The British trading group JD Sports Fashion PLC announced its results for the first half of the 2025/26 financial year on Wednesday.
The total turnover was therefore £ 5.94 billion (around 7.01 billion euros), which corresponds to an increase of 18 percent compared to the previous year. Adjusted to change course changes, the proceeds increased by 20 percent.
The strong growth was mainly due to the takeovers of the HIBBED and COURIR retail chains. Organic sales growth that excludes these acquisitions was 2.7 percent.
Nevertheless, the profit fell by 13.5 percent to 351 million pounds (around 414.18 million euros). The gross margin of the JD Group shrank by 60 basis points to 48 percent. According to the group, this was mainly due to “controlled price investments” in the online offers. However, the proven profit before tax rose by 9.5 percent to 138 million British pounds (around 162.84 million euros).
CEO Régis Schultz explained that the group of companies could win market shares in North America and Europe despite a difficult consumer area. “The shops in North America develop well what shows in the market shares and growing brand awareness,” he said in a statement. The integration of acquisitions such as the hibbed and Courir run according to schedule and strengthen the company’s presence in these key markets. Schultz also emphasized that the JD Group invests considerably in its global supply chain. New sales centers in Europe and the USA are to be put into operation in the coming months.

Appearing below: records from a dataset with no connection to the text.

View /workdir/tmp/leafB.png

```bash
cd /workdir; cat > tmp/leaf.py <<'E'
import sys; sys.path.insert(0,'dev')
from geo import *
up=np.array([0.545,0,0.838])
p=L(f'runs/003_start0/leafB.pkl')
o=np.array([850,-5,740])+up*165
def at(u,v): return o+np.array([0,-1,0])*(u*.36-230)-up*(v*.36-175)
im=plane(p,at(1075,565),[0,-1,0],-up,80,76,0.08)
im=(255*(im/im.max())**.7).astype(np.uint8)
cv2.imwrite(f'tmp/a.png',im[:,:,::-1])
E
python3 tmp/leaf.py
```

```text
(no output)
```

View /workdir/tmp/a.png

Sales in North America improves, Great Britain has a decline
Depending on the region and product category, the company’s results were different. The shoe sales were weaker worldwide, which, according to the group, is due to a “persistent shift in the product cycle”. However, the global clothing proceeds showed a “good performance on a comparable basis”. The online sales, which make up 19 percent of the group sales, developed regionally. While significantly improved results were achieved in North America, there was a decline in Great Britain compared to the same period last year.
In North America, the group achieved organic sales growth by 3.1 percent. In addition, 31 new openings of JD branches and the development of the supplementary sales lines such as DTLR, Hibbed and Shoe Palace contributed to the company’s largest market.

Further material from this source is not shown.